The EEA aims to connect Fortune 500 enterprises, startups, academics, and technology vendors with Ethereum subject matter experts "to define enterprise-grade software capable of handling the most complex, highly demanding applications".
Initially proposed in late 2013 by Vitalik Buterin, a cryptocurrency researcher and programmer, Ethereum is an open-source, public, blockchain-based distributed computing platform featuring smart contract functionality. It has grown increasingly popular among large corporates looking to deploy blockchain technology for a host of internal processes.
JP Morgan, CME Group, BNY Mellon and Banco Santander were among the big banks lending support to the initiative at its launch in February. Three months on and the coalition now counts 150 members from across the corporate spectrum and lays claim to being the world’s largest open-source blockchain initiative.
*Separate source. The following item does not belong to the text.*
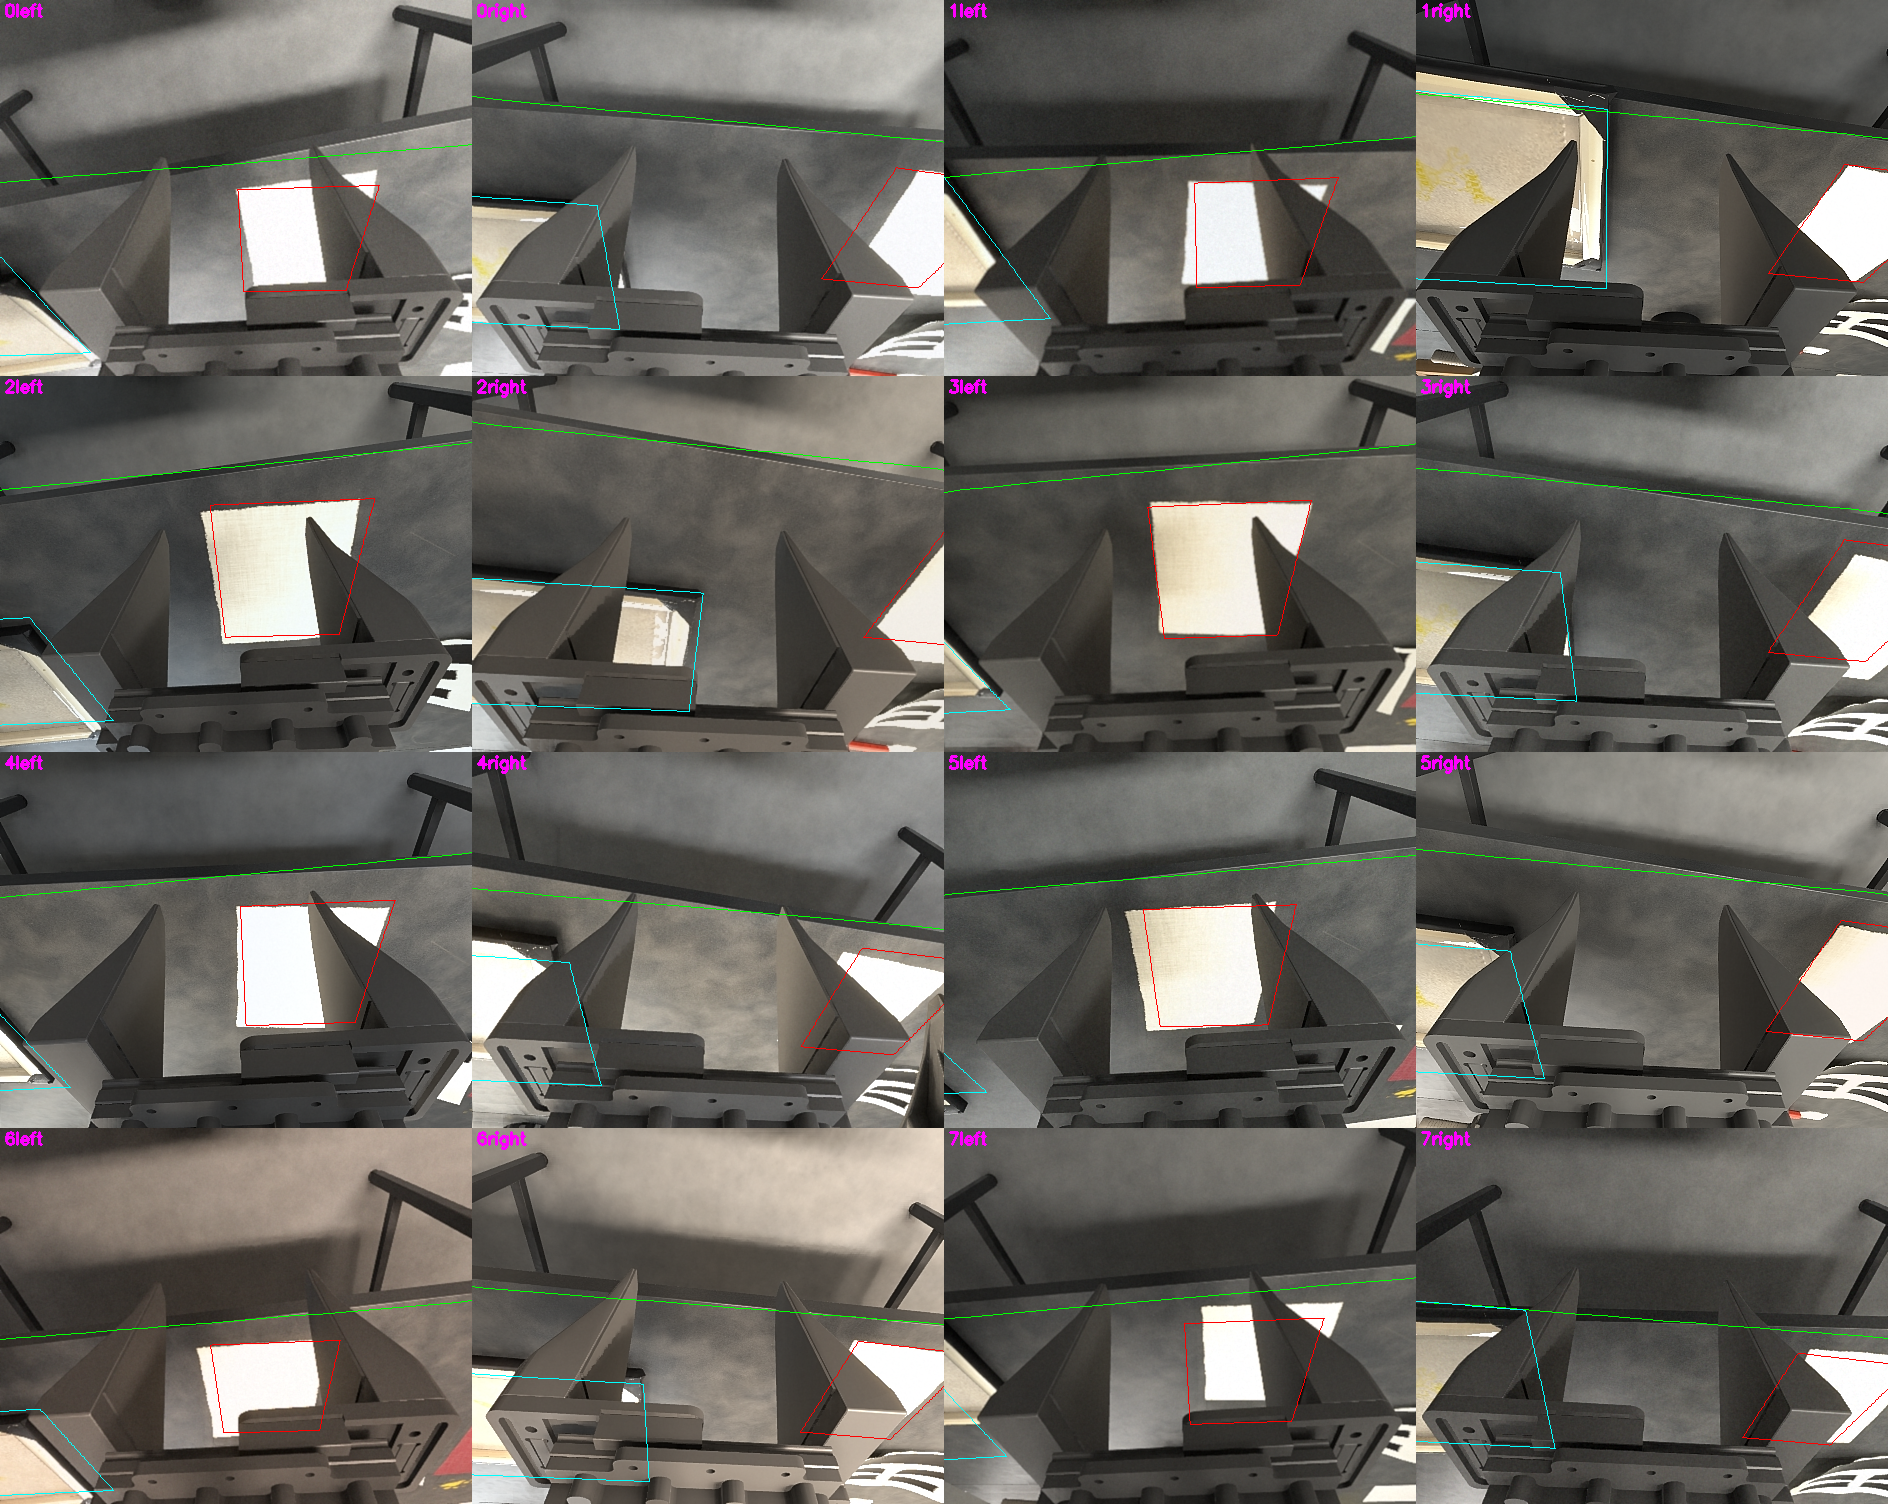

Mastercard and Scotiabank will join a host of other financial services organisations already onboarded, including The DTCC, Alpha Point, Broadridge, Rabobank, ING, Mitsubishi UFJ, National Bank of Canada, San Francisco Stock Exchange, State Street Emerging Technologies Center, Taishin Financial Holdings and the Taiwan Fintech Association among others.
“EEA’s rapid growth in membership mirrors the accelerating acceptance and deployment of Ethereum blockchain solutions in the global marketplace,” says Julio Faura, chairman of the board, EEA. “The technological breadth, depth and variety of organizations coming together under the auspices of EEA to create and drive enterprise Ethereum standards bodes well for the future development of the next-generation Ethereum ecosystem.”